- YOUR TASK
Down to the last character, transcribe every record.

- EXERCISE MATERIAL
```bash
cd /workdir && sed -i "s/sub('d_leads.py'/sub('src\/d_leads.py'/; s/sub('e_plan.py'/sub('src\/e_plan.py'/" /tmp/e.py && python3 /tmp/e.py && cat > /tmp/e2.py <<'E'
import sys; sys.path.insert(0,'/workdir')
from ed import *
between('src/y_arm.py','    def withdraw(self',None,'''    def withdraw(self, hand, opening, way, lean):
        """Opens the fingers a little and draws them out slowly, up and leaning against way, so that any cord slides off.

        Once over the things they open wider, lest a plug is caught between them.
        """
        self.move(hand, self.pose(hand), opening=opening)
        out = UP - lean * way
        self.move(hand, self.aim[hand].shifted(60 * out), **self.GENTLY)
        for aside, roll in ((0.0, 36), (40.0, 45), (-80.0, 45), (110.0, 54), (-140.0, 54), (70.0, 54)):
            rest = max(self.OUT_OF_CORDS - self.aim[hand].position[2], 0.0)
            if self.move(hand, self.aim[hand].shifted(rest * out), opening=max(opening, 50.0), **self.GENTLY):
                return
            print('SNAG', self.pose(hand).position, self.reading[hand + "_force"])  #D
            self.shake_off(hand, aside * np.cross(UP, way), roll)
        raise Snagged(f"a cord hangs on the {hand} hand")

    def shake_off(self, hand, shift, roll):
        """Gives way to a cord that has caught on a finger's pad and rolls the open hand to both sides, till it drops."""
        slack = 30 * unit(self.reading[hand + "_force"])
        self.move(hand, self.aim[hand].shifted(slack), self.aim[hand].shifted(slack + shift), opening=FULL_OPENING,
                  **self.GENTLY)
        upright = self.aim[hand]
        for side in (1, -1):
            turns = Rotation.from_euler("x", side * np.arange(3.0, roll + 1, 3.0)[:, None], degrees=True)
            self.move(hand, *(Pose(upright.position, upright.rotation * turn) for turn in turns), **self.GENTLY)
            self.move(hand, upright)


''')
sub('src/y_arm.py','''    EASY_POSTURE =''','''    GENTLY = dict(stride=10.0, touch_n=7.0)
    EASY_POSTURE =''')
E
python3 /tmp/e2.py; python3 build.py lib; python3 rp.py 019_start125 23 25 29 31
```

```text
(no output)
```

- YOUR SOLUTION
```bash
cd /workdir && sed -i "s/sub('d_leads.py'/sub('src\/d_leads.py'/; s/sub('e_plan.py'/sub('src\/e_plan.py'/" /tmp/e.py && python3 /tmp/e.py && cat > /tmp/e2.py <<'E'
import sys; sys.path.insert(0,'/workdir')
from ed import *
between('src/y_arm.py','    def withdraw(self',None,'''    def withdraw(self, hand, opening, way, lean):
        """Opens the fingers a little and draws them out slowly, up and leaning against way, so that any cord slides off.

        Once over the things they open wider, lest a plug is caught between them.
        """
        self.move(hand, self.pose(hand), opening=opening)
        out = UP - lean * way
        self.move(hand, self.aim[hand].shifted(60 * out), **self.GENTLY)
        for aside, roll in ((0.0, 36), (40.0, 45), (-80.0, 45), (110.0, 54), (-140.0, 54), (70.0, 54)):
            rest = max(self.OUT_OF_CORDS - self.aim[hand].position[2], 0.0)
            if self.move(hand, self.aim[hand].shifted(rest * out), opening=max(opening, 50.0), **self.GENTLY):
                return
            print('SNAG', self.pose(hand).position, self.reading[hand + "_force"])  #D
            self.shake_off(hand, aside * np.cross(UP, way), roll)
        raise Snagged(f"a cord hangs on the {hand} hand")

    def shake_off(self, hand, shift, roll):
        """Gives way to a cord that has caught on a finger's pad and rolls the open hand to both sides, till it drops."""
        slack = 30 * unit(self.reading[hand + "_force"])
        self.move(hand, self.aim[hand].shifted(slack), self.aim[hand].shifted(slack + shift), opening=FULL_OPENING,
                  **self.GENTLY)
        upright = self.aim[hand]
        for side in (1, -1):
            turns = Rotation.from_euler("x", side * np.arange(3.0, roll + 1, 3.0)[:, None], degrees=True)
            self.move(hand, *(Pose(upright.position, upright.rotation * turn) for turn in turns), **self.GENTLY)
            self.move(hand, upright)


''')
sub('src/y_arm.py','''    EASY_POSTURE =''','''    GENTLY = dict(stride=10.0, touch_n=7.0)
    EASY_POSTURE =''')
E
python3 /tmp/e2.py; python3 build.py lib; python3 rp.py 019_start125 23 25 29 31
```

```text
(no output)
```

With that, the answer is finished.